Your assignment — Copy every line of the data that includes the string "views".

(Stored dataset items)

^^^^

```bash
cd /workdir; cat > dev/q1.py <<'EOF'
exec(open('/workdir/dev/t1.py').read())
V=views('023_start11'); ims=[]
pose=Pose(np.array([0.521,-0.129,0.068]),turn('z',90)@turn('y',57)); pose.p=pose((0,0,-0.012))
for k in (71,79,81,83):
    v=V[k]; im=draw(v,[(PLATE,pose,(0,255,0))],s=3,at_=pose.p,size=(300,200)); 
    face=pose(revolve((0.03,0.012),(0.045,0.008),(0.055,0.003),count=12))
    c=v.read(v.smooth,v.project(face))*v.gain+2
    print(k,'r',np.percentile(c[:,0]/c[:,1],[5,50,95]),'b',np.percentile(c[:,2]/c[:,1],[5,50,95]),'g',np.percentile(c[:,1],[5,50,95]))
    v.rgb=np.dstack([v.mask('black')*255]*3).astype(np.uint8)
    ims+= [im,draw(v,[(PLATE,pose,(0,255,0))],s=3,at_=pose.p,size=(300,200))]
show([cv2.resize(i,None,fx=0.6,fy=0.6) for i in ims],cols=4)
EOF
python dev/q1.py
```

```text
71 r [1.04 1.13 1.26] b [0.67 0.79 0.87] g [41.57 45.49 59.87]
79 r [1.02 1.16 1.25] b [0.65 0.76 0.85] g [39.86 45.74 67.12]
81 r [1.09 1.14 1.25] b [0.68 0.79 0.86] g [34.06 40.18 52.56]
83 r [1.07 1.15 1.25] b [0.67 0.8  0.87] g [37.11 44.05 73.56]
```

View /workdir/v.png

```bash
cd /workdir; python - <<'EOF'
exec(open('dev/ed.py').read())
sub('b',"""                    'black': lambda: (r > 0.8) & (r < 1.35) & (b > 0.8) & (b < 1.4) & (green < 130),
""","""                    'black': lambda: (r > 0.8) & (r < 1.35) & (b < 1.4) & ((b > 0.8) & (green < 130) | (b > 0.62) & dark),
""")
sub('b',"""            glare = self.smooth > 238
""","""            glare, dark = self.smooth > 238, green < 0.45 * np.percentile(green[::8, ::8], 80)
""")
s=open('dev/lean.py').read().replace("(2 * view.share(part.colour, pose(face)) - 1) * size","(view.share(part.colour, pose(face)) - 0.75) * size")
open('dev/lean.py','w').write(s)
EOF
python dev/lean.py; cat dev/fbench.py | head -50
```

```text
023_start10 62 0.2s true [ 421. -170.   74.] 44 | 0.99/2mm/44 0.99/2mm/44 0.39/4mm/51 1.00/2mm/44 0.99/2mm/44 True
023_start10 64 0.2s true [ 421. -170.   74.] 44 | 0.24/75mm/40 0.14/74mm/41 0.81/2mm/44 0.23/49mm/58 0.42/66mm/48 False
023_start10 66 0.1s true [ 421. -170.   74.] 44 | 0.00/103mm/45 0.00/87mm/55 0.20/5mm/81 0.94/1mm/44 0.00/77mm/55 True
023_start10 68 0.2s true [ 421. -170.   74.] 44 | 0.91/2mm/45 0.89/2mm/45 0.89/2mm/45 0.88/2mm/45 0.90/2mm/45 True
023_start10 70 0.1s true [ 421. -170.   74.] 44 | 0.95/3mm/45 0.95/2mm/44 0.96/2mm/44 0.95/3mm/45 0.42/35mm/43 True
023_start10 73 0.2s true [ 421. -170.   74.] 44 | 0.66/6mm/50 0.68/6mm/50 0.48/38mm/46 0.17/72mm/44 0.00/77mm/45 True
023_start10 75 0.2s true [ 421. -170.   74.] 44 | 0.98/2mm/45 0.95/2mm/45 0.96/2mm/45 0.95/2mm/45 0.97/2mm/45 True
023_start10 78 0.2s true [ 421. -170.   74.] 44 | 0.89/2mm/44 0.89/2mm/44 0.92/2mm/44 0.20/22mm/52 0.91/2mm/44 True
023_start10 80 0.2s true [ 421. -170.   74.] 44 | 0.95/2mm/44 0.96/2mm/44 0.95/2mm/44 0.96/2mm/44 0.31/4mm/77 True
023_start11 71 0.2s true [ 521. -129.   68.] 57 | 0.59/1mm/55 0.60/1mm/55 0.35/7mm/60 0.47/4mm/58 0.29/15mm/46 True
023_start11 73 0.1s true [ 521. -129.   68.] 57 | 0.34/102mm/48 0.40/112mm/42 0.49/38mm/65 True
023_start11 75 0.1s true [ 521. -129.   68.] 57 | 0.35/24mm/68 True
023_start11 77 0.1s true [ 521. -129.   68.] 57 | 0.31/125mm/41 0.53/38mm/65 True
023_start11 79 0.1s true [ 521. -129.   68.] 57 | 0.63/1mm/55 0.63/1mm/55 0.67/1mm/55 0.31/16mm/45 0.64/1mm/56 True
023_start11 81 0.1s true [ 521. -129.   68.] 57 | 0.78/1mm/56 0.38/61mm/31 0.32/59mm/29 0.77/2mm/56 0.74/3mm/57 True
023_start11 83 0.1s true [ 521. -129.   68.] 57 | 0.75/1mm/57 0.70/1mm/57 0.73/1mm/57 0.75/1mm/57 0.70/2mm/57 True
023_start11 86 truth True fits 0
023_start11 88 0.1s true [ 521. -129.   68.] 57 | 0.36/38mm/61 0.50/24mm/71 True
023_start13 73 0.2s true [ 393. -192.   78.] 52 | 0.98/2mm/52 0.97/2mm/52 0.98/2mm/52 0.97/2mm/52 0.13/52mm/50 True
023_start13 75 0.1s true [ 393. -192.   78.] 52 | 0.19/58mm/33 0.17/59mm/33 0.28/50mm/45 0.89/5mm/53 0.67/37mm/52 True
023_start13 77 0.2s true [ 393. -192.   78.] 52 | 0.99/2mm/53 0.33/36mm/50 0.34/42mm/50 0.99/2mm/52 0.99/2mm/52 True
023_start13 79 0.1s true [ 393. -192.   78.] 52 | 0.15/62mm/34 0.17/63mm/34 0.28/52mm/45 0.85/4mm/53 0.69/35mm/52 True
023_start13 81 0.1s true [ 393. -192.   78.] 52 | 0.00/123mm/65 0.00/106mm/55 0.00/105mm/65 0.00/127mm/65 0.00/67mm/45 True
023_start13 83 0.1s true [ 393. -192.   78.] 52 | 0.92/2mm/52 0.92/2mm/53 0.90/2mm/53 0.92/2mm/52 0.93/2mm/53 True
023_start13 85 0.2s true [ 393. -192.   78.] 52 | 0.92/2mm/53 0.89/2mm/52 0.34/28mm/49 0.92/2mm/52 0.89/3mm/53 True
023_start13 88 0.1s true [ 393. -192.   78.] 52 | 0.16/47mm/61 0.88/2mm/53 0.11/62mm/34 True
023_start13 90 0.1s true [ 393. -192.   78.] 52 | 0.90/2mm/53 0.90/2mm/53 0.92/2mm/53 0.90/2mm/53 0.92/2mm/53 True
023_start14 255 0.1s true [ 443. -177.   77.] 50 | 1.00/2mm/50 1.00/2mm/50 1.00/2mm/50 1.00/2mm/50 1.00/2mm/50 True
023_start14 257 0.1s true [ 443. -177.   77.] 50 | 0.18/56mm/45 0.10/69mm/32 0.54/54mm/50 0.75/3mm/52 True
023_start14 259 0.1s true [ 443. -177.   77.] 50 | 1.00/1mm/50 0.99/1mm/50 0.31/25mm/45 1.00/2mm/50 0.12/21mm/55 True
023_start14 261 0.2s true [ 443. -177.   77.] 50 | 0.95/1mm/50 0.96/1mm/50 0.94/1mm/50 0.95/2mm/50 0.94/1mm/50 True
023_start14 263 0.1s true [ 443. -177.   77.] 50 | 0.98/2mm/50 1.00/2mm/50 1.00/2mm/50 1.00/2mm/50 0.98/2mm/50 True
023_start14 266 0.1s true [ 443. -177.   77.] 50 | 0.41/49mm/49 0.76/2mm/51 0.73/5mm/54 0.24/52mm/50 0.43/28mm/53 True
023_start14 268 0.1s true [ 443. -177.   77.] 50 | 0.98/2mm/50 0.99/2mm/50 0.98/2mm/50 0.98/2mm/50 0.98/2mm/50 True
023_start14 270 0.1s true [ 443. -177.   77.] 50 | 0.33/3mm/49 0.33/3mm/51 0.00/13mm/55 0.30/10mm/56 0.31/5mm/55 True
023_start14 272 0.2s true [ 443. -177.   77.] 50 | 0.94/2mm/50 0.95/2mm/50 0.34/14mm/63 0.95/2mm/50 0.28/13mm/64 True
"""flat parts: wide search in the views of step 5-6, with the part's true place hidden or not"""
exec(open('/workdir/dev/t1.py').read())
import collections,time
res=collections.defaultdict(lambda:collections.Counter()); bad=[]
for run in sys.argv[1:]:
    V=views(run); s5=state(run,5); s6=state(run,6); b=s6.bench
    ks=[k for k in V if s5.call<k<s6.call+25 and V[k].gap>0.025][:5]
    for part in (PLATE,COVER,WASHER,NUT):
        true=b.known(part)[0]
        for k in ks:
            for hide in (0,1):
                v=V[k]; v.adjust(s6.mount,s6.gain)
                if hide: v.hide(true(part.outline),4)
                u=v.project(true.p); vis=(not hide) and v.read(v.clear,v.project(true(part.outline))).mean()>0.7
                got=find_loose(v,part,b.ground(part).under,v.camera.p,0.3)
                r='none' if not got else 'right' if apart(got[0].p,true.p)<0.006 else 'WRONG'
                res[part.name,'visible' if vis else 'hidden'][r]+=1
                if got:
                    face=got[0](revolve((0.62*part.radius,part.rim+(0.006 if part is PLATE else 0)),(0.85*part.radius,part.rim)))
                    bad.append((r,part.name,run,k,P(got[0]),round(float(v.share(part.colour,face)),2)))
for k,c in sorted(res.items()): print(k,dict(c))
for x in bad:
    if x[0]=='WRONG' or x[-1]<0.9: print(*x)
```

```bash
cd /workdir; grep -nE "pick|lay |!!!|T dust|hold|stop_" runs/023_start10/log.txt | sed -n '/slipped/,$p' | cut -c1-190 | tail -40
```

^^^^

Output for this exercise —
V=views('023_start11'); ims=[]
"""flat parts: wide search in the views of step 5-6, with the part's true place hidden or not"""
    V=views(run); s5=state(run,5); s6=state(run,6); b=s6.bench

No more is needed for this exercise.